Today I'm following January's lead. I've hit some rough patches. If you've read here earlier, you know the Liar book controversy was intense, and I confess I bit into the issue like a pit bull. I would not let go. I got so wound up, it took a friend to help me back away from the issue. I'm grateful I didn't go sistergirl. And trust me, I came close.

I need a car. I cannot afford a car, but reality is despite my finances, I have to make it work and I'm really, really tired of making it work. Can anyone relate?

I have two daughters. I love them both, but they are girls. They are siblings with a significant age gap. One is a teenager. Can you tell where there is going? Of course, each expects me to take the side of the other and no matter how diplomatic and unbiased I try to be, both feel betrayed. Yes, nothing less than betrayed. Their mother has failed them again. I have failed to understand where she is coming from. ((sigh))

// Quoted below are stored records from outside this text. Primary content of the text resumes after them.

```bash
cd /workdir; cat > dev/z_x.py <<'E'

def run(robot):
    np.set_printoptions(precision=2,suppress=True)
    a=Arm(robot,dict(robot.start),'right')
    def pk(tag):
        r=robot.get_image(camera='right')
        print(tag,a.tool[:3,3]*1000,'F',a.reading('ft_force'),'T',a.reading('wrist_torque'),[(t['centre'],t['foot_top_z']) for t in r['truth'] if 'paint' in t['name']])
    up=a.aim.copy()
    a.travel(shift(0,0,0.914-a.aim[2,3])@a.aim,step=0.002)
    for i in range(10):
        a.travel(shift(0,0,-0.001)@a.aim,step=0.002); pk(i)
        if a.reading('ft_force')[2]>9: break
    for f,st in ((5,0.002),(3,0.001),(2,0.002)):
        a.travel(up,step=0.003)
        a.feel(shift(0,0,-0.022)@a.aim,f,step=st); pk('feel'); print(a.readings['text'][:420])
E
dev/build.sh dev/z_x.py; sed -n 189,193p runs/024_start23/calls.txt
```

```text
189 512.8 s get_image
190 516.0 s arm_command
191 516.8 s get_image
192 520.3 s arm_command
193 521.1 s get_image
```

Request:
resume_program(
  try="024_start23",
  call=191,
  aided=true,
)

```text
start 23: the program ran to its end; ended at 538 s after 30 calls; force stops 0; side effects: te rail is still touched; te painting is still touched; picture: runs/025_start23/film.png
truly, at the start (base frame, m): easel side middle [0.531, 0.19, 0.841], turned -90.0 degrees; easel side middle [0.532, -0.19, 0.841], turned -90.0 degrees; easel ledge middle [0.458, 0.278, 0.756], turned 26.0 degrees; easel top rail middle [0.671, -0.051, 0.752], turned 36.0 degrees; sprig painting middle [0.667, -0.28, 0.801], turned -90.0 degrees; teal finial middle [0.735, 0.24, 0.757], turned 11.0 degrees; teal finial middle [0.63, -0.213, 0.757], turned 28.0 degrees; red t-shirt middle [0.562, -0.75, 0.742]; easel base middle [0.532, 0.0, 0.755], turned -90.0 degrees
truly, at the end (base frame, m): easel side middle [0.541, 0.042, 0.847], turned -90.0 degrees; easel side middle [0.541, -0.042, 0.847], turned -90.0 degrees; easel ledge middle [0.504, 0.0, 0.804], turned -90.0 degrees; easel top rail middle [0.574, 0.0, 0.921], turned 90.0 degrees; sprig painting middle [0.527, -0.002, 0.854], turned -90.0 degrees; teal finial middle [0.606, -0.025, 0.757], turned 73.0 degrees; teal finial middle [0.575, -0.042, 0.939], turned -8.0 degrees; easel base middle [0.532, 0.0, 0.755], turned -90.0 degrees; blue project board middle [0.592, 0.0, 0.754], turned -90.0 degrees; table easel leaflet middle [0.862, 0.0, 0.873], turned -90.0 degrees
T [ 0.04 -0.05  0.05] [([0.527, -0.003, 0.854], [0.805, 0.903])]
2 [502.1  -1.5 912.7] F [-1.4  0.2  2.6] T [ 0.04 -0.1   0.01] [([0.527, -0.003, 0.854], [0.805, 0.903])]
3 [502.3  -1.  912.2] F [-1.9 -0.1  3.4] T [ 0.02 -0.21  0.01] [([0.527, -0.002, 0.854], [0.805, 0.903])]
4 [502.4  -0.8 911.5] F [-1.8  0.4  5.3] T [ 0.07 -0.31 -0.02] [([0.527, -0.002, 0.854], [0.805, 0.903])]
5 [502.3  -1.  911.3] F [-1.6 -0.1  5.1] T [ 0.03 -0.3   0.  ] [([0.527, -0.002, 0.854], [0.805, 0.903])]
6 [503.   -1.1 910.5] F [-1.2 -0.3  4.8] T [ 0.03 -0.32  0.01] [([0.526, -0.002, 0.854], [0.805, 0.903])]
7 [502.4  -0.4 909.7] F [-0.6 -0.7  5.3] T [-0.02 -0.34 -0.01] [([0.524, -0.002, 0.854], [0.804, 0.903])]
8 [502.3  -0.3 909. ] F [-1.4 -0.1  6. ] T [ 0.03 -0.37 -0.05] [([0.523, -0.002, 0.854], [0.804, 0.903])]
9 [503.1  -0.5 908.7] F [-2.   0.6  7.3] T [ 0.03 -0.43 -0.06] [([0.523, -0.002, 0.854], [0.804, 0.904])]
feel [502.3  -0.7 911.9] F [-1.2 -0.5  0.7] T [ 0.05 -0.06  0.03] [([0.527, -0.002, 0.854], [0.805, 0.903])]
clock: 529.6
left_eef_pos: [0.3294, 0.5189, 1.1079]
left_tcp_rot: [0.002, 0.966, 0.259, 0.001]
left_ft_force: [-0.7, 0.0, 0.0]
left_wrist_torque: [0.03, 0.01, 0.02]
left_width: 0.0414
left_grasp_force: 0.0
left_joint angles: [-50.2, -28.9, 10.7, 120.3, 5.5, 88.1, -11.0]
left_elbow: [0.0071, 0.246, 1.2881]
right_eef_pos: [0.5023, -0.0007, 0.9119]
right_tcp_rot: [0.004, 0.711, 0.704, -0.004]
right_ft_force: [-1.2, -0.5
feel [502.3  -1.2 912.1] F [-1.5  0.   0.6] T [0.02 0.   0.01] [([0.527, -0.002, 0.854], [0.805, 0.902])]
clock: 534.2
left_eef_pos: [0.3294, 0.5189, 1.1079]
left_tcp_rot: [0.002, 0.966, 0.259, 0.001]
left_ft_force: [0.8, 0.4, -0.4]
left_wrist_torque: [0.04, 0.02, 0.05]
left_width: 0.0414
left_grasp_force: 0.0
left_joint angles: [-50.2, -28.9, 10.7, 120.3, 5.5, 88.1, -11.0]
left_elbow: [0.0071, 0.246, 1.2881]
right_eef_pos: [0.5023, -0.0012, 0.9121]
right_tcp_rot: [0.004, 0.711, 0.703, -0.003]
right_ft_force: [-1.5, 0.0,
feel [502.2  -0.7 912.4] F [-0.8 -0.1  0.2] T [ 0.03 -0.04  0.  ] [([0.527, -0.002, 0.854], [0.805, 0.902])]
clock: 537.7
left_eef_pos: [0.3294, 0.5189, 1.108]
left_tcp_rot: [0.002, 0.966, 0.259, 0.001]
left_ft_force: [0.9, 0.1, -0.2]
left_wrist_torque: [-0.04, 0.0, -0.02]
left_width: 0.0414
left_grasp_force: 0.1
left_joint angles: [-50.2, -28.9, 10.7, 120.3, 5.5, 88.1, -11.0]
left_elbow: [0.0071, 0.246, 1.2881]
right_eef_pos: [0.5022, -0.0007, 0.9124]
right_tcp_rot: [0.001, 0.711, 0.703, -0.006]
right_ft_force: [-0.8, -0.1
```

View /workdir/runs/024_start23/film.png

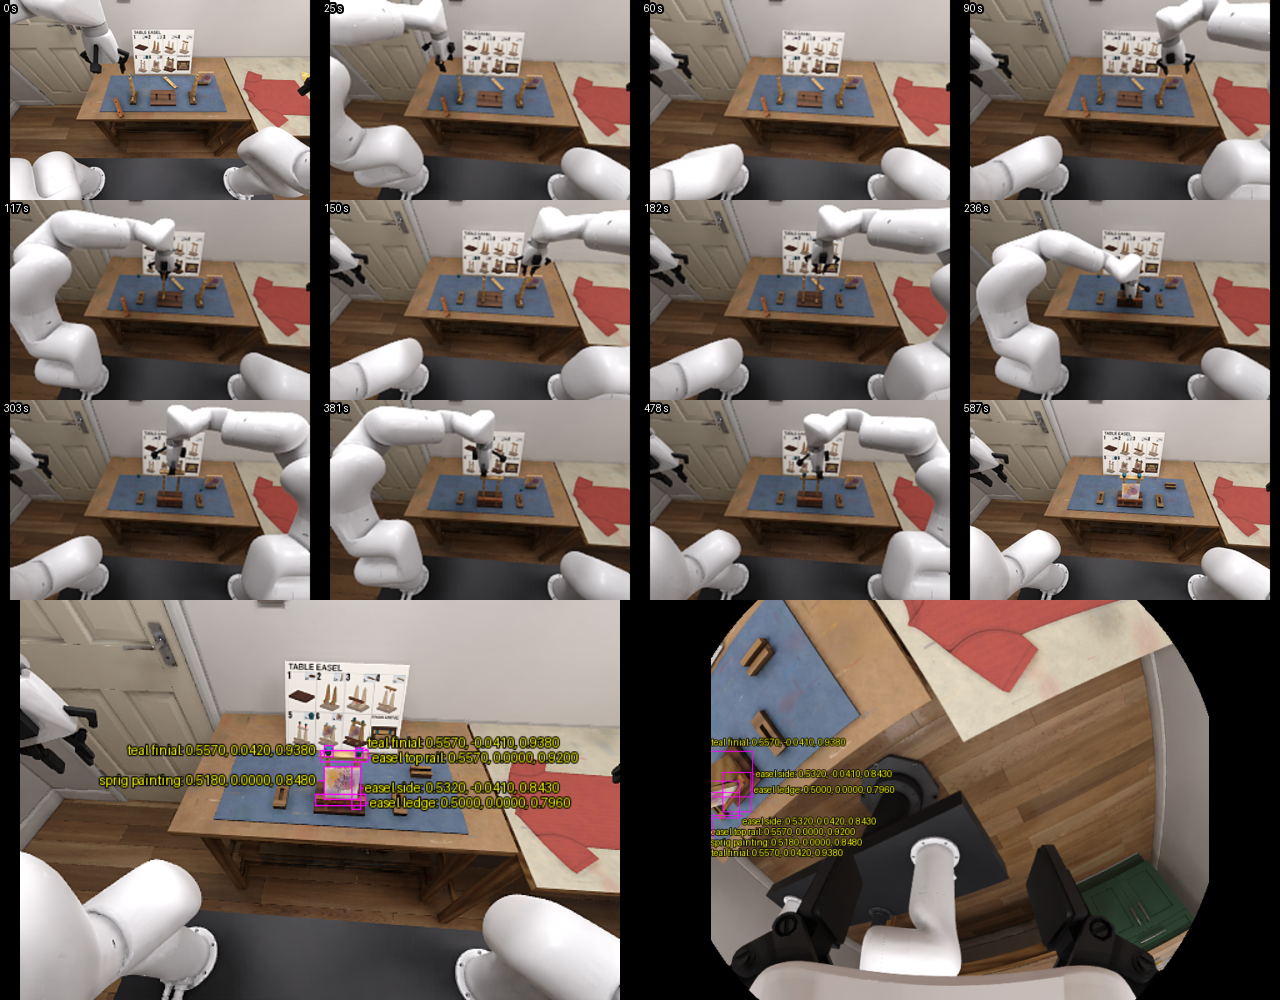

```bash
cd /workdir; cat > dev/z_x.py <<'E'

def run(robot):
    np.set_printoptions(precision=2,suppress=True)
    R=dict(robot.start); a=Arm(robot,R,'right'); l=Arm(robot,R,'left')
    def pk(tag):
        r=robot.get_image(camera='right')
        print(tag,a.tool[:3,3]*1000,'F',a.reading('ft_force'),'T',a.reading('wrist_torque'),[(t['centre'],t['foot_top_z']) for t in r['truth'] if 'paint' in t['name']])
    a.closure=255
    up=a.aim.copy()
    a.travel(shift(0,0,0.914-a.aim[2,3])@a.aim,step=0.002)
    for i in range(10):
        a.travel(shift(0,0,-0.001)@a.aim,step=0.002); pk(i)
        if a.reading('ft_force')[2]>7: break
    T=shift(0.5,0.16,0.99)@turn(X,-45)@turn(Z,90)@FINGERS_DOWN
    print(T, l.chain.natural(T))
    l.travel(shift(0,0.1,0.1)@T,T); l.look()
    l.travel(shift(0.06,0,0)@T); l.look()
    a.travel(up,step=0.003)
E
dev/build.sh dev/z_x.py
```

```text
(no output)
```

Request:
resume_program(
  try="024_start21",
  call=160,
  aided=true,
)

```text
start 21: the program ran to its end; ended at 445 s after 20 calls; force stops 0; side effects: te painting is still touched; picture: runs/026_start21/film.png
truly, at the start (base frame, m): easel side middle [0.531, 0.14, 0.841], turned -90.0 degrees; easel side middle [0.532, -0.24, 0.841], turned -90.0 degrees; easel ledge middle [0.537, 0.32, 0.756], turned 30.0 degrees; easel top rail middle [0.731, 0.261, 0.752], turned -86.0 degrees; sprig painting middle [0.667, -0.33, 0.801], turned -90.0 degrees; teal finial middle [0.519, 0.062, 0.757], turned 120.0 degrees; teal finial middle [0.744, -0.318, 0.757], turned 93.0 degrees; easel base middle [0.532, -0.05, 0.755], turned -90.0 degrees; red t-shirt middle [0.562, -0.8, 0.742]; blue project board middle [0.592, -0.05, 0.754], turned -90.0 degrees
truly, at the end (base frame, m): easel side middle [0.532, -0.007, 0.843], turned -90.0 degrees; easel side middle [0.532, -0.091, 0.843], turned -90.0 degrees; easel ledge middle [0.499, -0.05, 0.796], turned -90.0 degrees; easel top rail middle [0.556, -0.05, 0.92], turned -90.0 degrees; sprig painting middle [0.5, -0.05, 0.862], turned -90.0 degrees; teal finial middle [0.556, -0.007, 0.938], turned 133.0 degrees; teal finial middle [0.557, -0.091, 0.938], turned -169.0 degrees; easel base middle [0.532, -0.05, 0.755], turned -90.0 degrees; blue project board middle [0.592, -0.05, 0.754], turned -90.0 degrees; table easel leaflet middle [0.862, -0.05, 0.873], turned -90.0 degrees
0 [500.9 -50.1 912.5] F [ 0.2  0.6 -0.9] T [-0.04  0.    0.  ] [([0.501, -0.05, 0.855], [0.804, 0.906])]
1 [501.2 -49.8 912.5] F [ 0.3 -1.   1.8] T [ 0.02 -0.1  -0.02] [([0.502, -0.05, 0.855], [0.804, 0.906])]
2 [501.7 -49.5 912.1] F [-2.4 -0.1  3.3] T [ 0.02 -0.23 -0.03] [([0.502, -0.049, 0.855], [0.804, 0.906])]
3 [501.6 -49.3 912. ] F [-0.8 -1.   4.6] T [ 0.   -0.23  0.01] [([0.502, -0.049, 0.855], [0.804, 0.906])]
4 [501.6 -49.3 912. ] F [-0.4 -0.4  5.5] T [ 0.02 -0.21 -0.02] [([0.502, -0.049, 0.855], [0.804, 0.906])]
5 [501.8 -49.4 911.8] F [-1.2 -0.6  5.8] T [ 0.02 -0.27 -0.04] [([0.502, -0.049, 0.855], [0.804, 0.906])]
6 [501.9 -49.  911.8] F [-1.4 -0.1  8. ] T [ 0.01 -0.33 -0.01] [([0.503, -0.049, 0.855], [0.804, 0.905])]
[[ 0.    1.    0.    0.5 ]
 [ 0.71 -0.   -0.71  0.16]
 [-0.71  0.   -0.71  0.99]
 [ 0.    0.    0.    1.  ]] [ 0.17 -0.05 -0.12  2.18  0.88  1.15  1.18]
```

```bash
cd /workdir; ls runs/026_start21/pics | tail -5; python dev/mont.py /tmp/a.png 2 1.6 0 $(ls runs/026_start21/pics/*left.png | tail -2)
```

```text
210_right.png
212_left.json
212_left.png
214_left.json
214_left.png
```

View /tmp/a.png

The upside: I'm mentoring two fantastic young women. Please check out Ari at Reading In Color and Tashi at Taste Life Twice. And if by off chance you know my daughters, please don't mention the mentees. It would not be good. Fortunately, while my daughters are proud of what I do, they pay more attention to their lives so I don't expect them to see this. Maude knows the guilt-trippping I'd get behind bragging about somebody else.

8 comments:

Anonymous said...

I wish I had something constructive to say, besides that I am rooting for you! I get that tired feeling too. And I know it doesn't do much to have other people say, hang in there, or I sympathize/empathize or whatever, so I feel pretty helpless in that regard. But I at least wanted to send some love your way, just in case it makes a little difference!

Anonymous said...

I know exactly how your daughters feel. Just think, I was 5 when my sister was 13 and 8 when my sister was 16. All we did was argue! And you're right, each of us felt nothing less than betrayed. Don't worry too much, though. Once they get older, they'll look back and laugh about it. My sister and I get along just fine now that we're older.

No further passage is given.